"Americanness needs no apology; it’s the strength of our letters. And few of our contemporary writers exemplify its adaptive vitality better than Louise Erdrich, herself descended from the first Americans (her mother was part Chippewa, part French, and her grandmother was a tribal chairwoman) and from German immigrants. The author of some two dozen books for adults and children, Erdrich is also a wondrous short story writer. In “The Red Convertible,” she gathers 36 stories, 26 previously published, together creating a keepsake of the American experience. Like the painted drum in her story of that name, this collection can be considered “a living thing,” an emblem of the universe — “exquisitely sensitive for so powerful an instrument.”

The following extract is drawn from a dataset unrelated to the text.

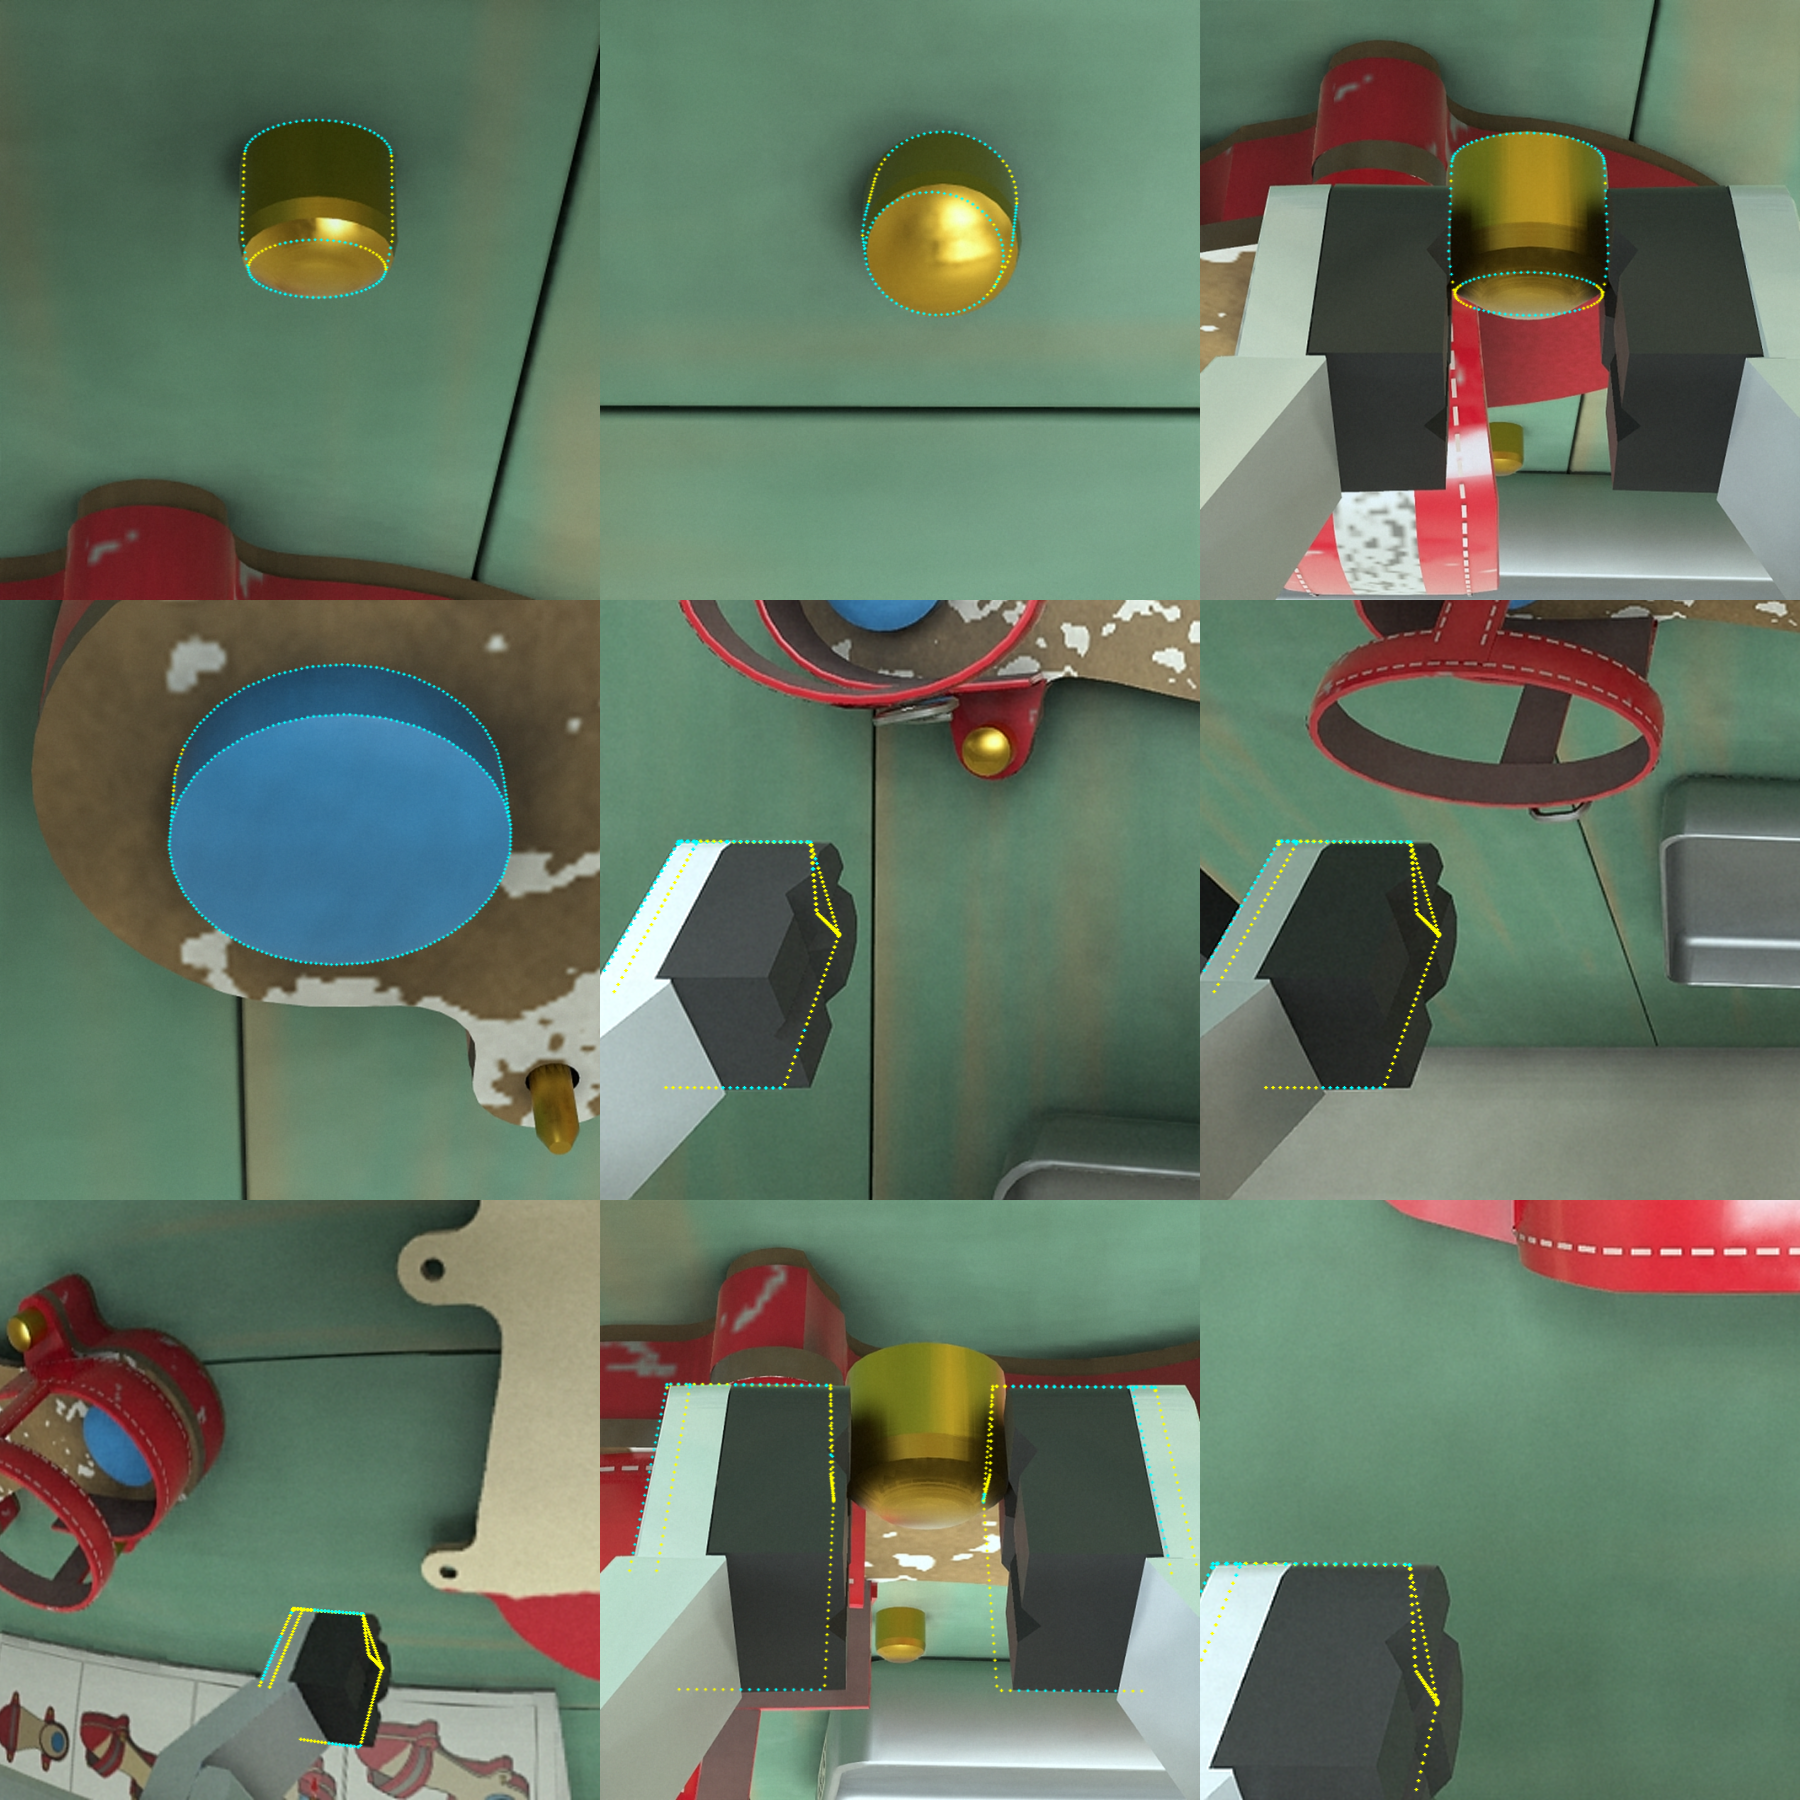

If a short story is to succeed, it must suggest what a work of greater heft would make explicit. In Erdrich’s story “Scales,” which appeared in The North American Review and “The Best American Short Stories 1983” and was later folded into the novel “Love Medicine,” she describes the fierce bond between Dot Adare, a sturdy, irascible woman who weighs trucks for the North Dakota Highway Department, and her rascally husband, Gerry Nanapush. In the weigh shack, the pregnant Dot knits clothes for her baby, “pulling each stitch so tightly that the little garments she finished stood up by themselves like miniature suits of mail.” Just in time for the birth, Gerry springs himself from jail, riding to the hospital on a “huge and ancient, rust-pocked” motorcycle. A few weeks later, when she’s back in the weigh shack and Gerry’s back in jail, Dot impulsively weighs the child on the truck scale. “He was so dense with life, such a powerful distillation of Dot and Gerry, it seemed he might weigh about as much as any load,” Erdrich writes. “But that was only a thought, of course. For as it turned out, he was too light and did not register at all.” In the scales, perhaps he didn’t; but on the page his weight is solid, both with past accumulation and latent future.
In the preface to this collection, Erdrich explains that every time she finishes writing a short story, she considers it done, complete. “There is no more,” she thinks. And yet, she adds, “the stories are rarely finished with me. They gather force and weight and complexity. Set whirling, they exert some centrifugal influence.” Together, they move."